FIG. 31 illustrates a pooling layer function 3100 with a 2×2 receptive field and a stride of two. The pooling layer function 3100 is an example of maxpool pooling technique. Outputs of all the neurons in a particular receptive field of the input layer 3102 are replaced by the maximum valued one of those outputs in the pooling layer 3104. Other options for pooling layers are average pooling and L2-norm pooling. The reason to use a pooling layer is that once a specific feature is recognized in the original input volume (there will be a high activation value), its exact location is not as important as its relative location to the other features. Pooling layers can drastically reduce the spatial dimension of the input layer 3102 from that point forward in the neural network (the length and the width change, but not the depth).

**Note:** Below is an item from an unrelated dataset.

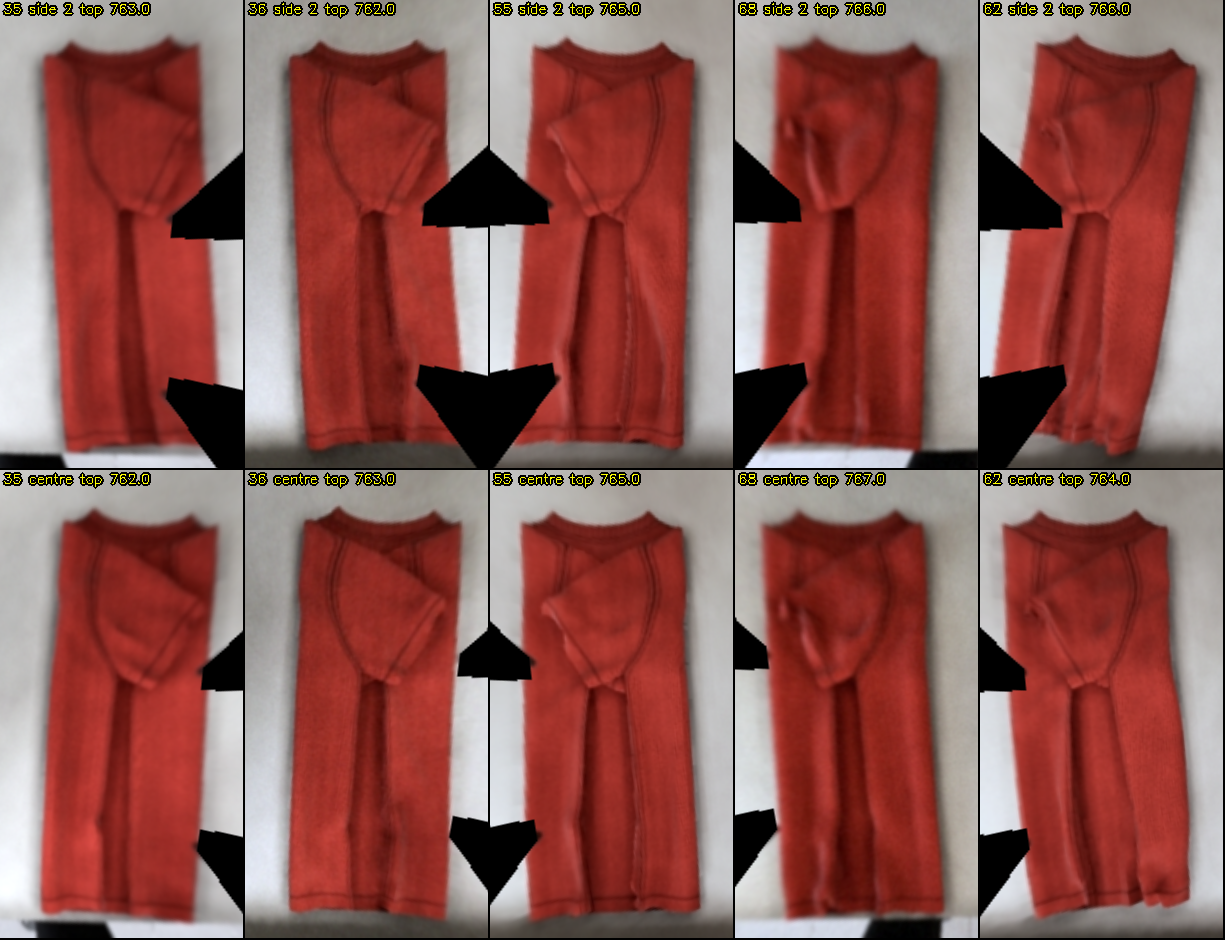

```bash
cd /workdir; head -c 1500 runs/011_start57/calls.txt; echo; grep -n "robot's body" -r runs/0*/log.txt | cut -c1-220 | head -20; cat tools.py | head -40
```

This serves two main purposes. The first is that the number of parameters or weights is greatly reduced thus lessening the computation cost. The second is that it will control overfitting. Overfitting refers to when a model is so tuned to the training examples that it is not able to generalize well when applied to live data sets.

Although the invention has been explained in relation to its preferred embodiment, it is to be understood that many other possible modifications and variations can be made without departing from the spirit and scope of the invention as hereinafter claimed.